PM accused of failing to deliver on promise to end discrimination

LGBTIQ rights advocates say the Morrison Government has failed to honour its 2018 pre-election commitment to end the legal loophole that allows children to be discriminated against by faith-based schools because of their sexuality or gender identity.

This week, in response to questions during Senate Estimates from Victorian Greens Senator, Janet Rice, government representatives said the matter was referred to the Australian Law Reform Commission and that its inquiry has been put on hold until the government has finalised its Religious Discrimination Bill which has been pending for two years but not yet introduced.

With new Attorney General Michaelia Cash looking on, Senator Rice grilled representative of the Department of the Attorney General about the government’s policy that says religious schools should not be allowed to expel students over their sexuality, and the ongoing existence of laws that allow it to legally occur.

When government representatives said they could not put a timeline on the introduction of the new religious freedom legislation, or revisiting the anti-discrimination legislation, Senator Rice noted that the students who were in Year 7 when the Prime Minister pledged to fix the problem would be in Year 11 before any action was taken.

just.equal spokesperson, Rodney Croome, said the government was guilty of failing to address the issue.

“Scott Morrison’s commitment could not have been clearer and the government’s dodging and weaving could not be more obvious.”

“Preventing school children from being discriminated against because of who they are is a simple commitment that doesn’t need in-depth inquiries, fancy amendments or cross referencing to other legislation.” Croome said.

“It just needs the will to prevent harm to LGBTQ young people, a will the government clearly lacks.”

Discrimination by faith-based schools against LGBTQ+ students is prohibited in Tasmania, the ACT, NT and Queensland, but allowed under the Federal Sex Discrimination Act.
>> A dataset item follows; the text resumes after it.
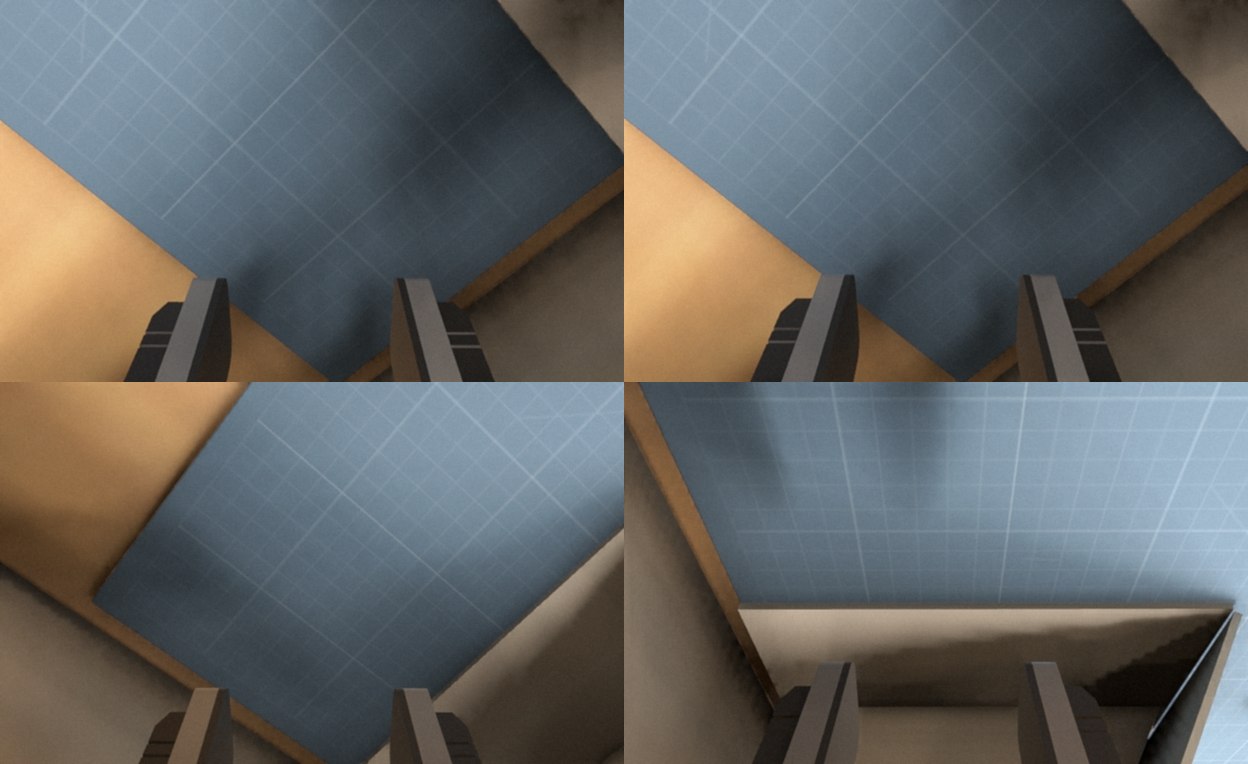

Student who are intersex however do have some protections.

just.equal say the proposed Religious Discrimination Bill allows increased discrimination in the name of religion against LGBTQ+ people, women, people with disability and others.

Back in 2018 the Prime Minister said the issue would be fixed within a fortnight. Since making the commitment there have been several changes with Michaelia Cash taking over as Attorney General, and Queensland Senator Amanda Stoker being appointed as Assistant to the Attorney General.

Senator Stoker has previously spoken out against protections for LGBTQ+ students in religious schools. In 2018 Senator Stoker said the laws were needed to protect schools from activist children who might want to start up gay and lesbian clubs within schools.